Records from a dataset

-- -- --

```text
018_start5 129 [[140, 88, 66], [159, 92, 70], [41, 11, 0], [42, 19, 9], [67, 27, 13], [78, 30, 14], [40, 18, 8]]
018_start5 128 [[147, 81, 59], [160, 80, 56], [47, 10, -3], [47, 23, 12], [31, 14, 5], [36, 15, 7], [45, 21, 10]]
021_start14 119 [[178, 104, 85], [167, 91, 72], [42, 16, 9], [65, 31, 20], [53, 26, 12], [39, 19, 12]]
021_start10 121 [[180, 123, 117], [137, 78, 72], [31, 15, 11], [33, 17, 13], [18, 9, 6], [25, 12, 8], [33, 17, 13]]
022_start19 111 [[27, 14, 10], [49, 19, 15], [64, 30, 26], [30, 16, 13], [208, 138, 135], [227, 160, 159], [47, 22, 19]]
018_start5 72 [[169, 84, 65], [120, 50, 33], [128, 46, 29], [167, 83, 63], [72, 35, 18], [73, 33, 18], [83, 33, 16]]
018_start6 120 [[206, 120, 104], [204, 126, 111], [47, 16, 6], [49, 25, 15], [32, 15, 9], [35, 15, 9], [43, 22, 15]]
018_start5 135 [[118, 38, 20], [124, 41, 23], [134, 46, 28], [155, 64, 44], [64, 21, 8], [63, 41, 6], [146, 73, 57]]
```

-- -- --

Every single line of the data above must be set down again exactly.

```text
018_start5 129 [[140, 88, 66], [159, 92, 70], [41, 11, 0], [42, 19, 9], [67, 27, 13], [78, 30, 14], [40, 18, 8]]
018_start5 128 [[147, 81, 59], [160, 80, 56], [47, 10, -3], [47, 23, 12], [31, 14, 5], [36, 15, 7], [45, 21, 10]]
021_start14 119 [[178, 104, 85], [167, 91, 72], [42, 16, 9], [65, 31, 20], [53, 26, 12], [39, 19, 12]]
021_start10 121 [[180, 123, 117], [137, 78, 72], [31, 15, 11], [33, 17, 13], [18, 9, 6], [25, 12, 8], [33, 17, 13]]
022_start19 111 [[27, 14, 10], [49, 19, 15], [64, 30, 26], [30, 16, 13], [208, 138, 135], [227, 160, 159], [47, 22, 19]]
018_start5 72 [[169, 84, 65], [120, 50, 33], [128, 46, 29], [167, 83, 63], [72, 35, 18], [73, 33, 18], [83, 33, 16]]
018_start6 120 [[206, 120, 104], [204, 126, 111], [47, 16, 6], [49, 25, 15], [32, 15, 9], [35, 15, 9], [43, 22, 15]]
018_start5 135 [[118, 38, 20], [124, 41, 23], [134, 46, 28], [155, 64, 44], [64, 21, 8], [63, 41, 6], [146, 73, 57]]
```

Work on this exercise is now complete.